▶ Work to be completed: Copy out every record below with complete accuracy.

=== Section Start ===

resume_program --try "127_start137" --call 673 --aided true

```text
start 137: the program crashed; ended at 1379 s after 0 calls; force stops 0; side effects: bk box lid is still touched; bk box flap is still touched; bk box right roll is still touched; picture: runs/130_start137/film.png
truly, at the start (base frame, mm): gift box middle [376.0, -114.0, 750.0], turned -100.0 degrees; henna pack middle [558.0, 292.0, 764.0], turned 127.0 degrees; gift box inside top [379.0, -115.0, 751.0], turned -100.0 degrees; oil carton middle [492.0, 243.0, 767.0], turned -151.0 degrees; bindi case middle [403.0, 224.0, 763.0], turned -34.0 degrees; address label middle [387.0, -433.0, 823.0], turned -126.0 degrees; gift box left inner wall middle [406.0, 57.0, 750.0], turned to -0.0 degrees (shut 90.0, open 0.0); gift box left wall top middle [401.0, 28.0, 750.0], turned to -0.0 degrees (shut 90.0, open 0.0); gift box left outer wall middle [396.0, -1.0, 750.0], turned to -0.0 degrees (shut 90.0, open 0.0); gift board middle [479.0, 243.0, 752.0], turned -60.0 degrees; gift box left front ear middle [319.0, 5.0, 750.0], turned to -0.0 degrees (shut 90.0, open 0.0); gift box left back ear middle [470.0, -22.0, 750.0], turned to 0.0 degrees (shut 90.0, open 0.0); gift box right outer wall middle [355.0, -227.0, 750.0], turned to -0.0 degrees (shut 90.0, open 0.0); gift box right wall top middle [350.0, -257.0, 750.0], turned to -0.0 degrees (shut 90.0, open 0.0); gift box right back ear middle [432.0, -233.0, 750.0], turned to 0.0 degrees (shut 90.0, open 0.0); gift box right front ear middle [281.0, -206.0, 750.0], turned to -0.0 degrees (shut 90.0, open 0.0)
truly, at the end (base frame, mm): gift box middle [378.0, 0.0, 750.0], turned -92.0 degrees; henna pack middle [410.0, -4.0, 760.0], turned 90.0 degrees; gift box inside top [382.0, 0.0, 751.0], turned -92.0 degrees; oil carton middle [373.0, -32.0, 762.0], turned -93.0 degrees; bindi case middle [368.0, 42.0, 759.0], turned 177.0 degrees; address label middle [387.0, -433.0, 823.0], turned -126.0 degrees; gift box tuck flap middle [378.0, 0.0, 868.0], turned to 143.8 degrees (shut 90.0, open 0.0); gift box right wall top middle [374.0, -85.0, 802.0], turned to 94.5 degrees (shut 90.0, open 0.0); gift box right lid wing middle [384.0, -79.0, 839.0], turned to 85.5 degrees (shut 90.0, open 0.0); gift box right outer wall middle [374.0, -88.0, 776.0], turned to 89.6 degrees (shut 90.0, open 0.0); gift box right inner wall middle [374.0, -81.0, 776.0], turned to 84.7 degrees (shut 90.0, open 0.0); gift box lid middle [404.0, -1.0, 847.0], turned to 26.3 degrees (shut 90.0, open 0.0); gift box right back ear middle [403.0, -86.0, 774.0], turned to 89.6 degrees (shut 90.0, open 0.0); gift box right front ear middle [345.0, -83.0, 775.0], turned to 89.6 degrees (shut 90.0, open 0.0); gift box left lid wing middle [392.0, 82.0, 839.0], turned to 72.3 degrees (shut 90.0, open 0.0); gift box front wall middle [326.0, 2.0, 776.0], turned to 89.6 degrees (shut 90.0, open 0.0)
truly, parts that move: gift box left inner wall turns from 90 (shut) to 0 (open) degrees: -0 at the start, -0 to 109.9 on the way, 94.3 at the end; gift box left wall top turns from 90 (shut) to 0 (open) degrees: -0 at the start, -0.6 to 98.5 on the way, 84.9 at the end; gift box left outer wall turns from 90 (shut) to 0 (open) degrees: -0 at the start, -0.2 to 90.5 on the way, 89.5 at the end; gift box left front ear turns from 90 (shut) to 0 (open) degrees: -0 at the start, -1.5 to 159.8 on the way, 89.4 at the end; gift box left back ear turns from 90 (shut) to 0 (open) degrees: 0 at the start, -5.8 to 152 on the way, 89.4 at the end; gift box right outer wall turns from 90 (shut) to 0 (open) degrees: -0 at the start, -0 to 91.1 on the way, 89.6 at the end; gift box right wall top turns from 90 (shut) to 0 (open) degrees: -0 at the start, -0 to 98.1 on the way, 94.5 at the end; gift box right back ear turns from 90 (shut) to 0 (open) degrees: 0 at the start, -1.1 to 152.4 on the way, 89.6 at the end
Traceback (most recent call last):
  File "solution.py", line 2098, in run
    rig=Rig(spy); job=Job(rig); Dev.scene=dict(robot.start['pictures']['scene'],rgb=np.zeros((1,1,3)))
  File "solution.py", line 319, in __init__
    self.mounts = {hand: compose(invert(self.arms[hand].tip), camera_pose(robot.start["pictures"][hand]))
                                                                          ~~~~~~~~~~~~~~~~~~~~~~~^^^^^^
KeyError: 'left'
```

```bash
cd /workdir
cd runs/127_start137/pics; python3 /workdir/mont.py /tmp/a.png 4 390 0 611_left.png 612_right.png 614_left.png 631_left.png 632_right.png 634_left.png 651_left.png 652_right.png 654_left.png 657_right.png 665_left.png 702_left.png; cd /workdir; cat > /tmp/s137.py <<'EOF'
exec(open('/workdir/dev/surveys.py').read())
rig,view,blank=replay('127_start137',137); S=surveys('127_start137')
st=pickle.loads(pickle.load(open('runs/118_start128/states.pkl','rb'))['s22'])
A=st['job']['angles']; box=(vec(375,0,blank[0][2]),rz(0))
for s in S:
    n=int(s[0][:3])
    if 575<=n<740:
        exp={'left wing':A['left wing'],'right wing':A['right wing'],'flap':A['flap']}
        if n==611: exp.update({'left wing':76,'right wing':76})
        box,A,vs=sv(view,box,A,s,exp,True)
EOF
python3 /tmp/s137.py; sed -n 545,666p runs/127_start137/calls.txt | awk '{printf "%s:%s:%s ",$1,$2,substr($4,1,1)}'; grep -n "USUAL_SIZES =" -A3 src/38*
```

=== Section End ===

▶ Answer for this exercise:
resume_program --try "127_start137" --call 673 --aided true

```text
start 137: the program crashed; ended at 1379 s after 0 calls; force stops 0; side effects: bk box lid is still touched; bk box flap is still touched; bk box right roll is still touched; picture: runs/130_start137/film.png
truly, at the start (base frame, mm): gift box middle [376.0, -114.0, 750.0], turned -100.0 degrees; henna pack middle [558.0, 292.0, 764.0], turned 127.0 degrees; gift box inside top [379.0, -115.0, 751.0], turned -100.0 degrees; oil carton middle [492.0, 243.0, 767.0], turned -151.0 degrees; bindi case middle [403.0, 224.0, 763.0], turned -34.0 degrees; address label middle [387.0, -433.0, 823.0], turned -126.0 degrees; gift box left inner wall middle [406.0, 57.0, 750.0], turned to -0.0 degrees (shut 90.0, open 0.0); gift box left wall top middle [401.0, 28.0, 750.0], turned to -0.0 degrees (shut 90.0, open 0.0); gift box left outer wall middle [396.0, -1.0, 750.0], turned to -0.0 degrees (shut 90.0, open 0.0); gift board middle [479.0, 243.0, 752.0], turned -60.0 degrees; gift box left front ear middle [319.0, 5.0, 750.0], turned to -0.0 degrees (shut 90.0, open 0.0); gift box left back ear middle [470.0, -22.0, 750.0], turned to 0.0 degrees (shut 90.0, open 0.0); gift box right outer wall middle [355.0, -227.0, 750.0], turned to -0.0 degrees (shut 90.0, open 0.0); gift box right wall top middle [350.0, -257.0, 750.0], turned to -0.0 degrees (shut 90.0, open 0.0); gift box right back ear middle [432.0, -233.0, 750.0], turned to 0.0 degrees (shut 90.0, open 0.0); gift box right front ear middle [281.0, -206.0, 750.0], turned to -0.0 degrees (shut 90.0, open 0.0)
truly, at the end (base frame, mm): gift box middle [378.0, 0.0, 750.0], turned -92.0 degrees; henna pack middle [410.0, -4.0, 760.0], turned 90.0 degrees; gift box inside top [382.0, 0.0, 751.0], turned -92.0 degrees; oil carton middle [373.0, -32.0, 762.0], turned -93.0 degrees; bindi case middle [368.0, 42.0, 759.0], turned 177.0 degrees; address label middle [387.0, -433.0, 823.0], turned -126.0 degrees; gift box tuck flap middle [378.0, 0.0, 868.0], turned to 143.8 degrees (shut 90.0, open 0.0); gift box right wall top middle [374.0, -85.0, 802.0], turned to 94.5 degrees (shut 90.0, open 0.0); gift box right lid wing middle [384.0, -79.0, 839.0], turned to 85.5 degrees (shut 90.0, open 0.0); gift box right outer wall middle [374.0, -88.0, 776.0], turned to 89.6 degrees (shut 90.0, open 0.0); gift box right inner wall middle [374.0, -81.0, 776.0], turned to 84.7 degrees (shut 90.0, open 0.0); gift box lid middle [404.0, -1.0, 847.0], turned to 26.3 degrees (shut 90.0, open 0.0); gift box right back ear middle [403.0, -86.0, 774.0], turned to 89.6 degrees (shut 90.0, open 0.0); gift box right front ear middle [345.0, -83.0, 775.0], turned to 89.6 degrees (shut 90.0, open 0.0); gift box left lid wing middle [392.0, 82.0, 839.0], turned to 72.3 degrees (shut 90.0, open 0.0); gift box front wall middle [326.0, 2.0, 776.0], turned to 89.6 degrees (shut 90.0, open 0.0)
truly, parts that move: gift box left inner wall turns from 90 (shut) to 0 (open) degrees: -0 at the start, -0 to 109.9 on the way, 94.3 at the end; gift box left wall top turns from 90 (shut) to 0 (open) degrees: -0 at the start, -0.6 to 98.5 on the way, 84.9 at the end; gift box left outer wall turns from 90 (shut) to 0 (open) degrees: -0 at the start, -0.2 to 90.5 on the way, 89.5 at the end; gift box left front ear turns from 90 (shut) to 0 (open) degrees: -0 at the start, -1.5 to 159.8 on the way, 89.4 at the end; gift box left back ear turns from 90 (shut) to 0 (open) degrees: 0 at the start, -5.8 to 152 on the way, 89.4 at the end; gift box right outer wall turns from 90 (shut) to 0 (open) degrees: -0 at the start, -0 to 91.1 on the way, 89.6 at the end; gift box right wall top turns from 90 (shut) to 0 (open) degrees: -0 at the start, -0 to 98.1 on the way, 94.5 at the end; gift box right back ear turns from 90 (shut) to 0 (open) degrees: 0 at the start, -1.1 to 152.4 on the way, 89.6 at the end
Traceback (most recent call last):
  File "solution.py", line 2098, in run
    rig=Rig(spy); job=Job(rig); Dev.scene=dict(robot.start['pictures']['scene'],rgb=np.zeros((1,1,3)))
  File "solution.py", line 319, in __init__
    self.mounts = {hand: compose(invert(self.arms[hand].tip), camera_pose(robot.start["pictures"][hand]))
                                                                          ~~~~~~~~~~~~~~~~~~~~~~~^^^^^^
KeyError: 'left'
```

```bash
cd /workdir
cd runs/127_start137/pics; python3 /workdir/mont.py /tmp/a.png 4 390 0 611_left.png 612_right.png 614_left.png 631_left.png 632_right.png 634_left.png 651_left.png 652_right.png 654_left.png 657_right.png 665_left.png 702_left.png; cd /workdir; cat > /tmp/s137.py <<'EOF'
exec(open('/workdir/dev/surveys.py').read())
rig,view,blank=replay('127_start137',137); S=surveys('127_start137')
st=pickle.loads(pickle.load(open('runs/118_start128/states.pkl','rb'))['s22'])
A=st['job']['angles']; box=(vec(375,0,blank[0][2]),rz(0))
for s in S:
    n=int(s[0][:3])
    if 575<=n<740:
        exp={'left wing':A['left wing'],'right wing':A['right wing'],'flap':A['flap']}
        if n==611: exp.update({'left wing':76,'right wing':76})
        box,A,vs=sv(view,box,A,s,exp,True)
EOF
python3 /tmp/s137.py; sed -n 545,666p runs/127_start137/calls.txt | awk '{printf "%s:%s:%s ",$1,$2,substr($4,1,1)}'; grep -n "USUAL_SIZES =" -A3 src/38*
```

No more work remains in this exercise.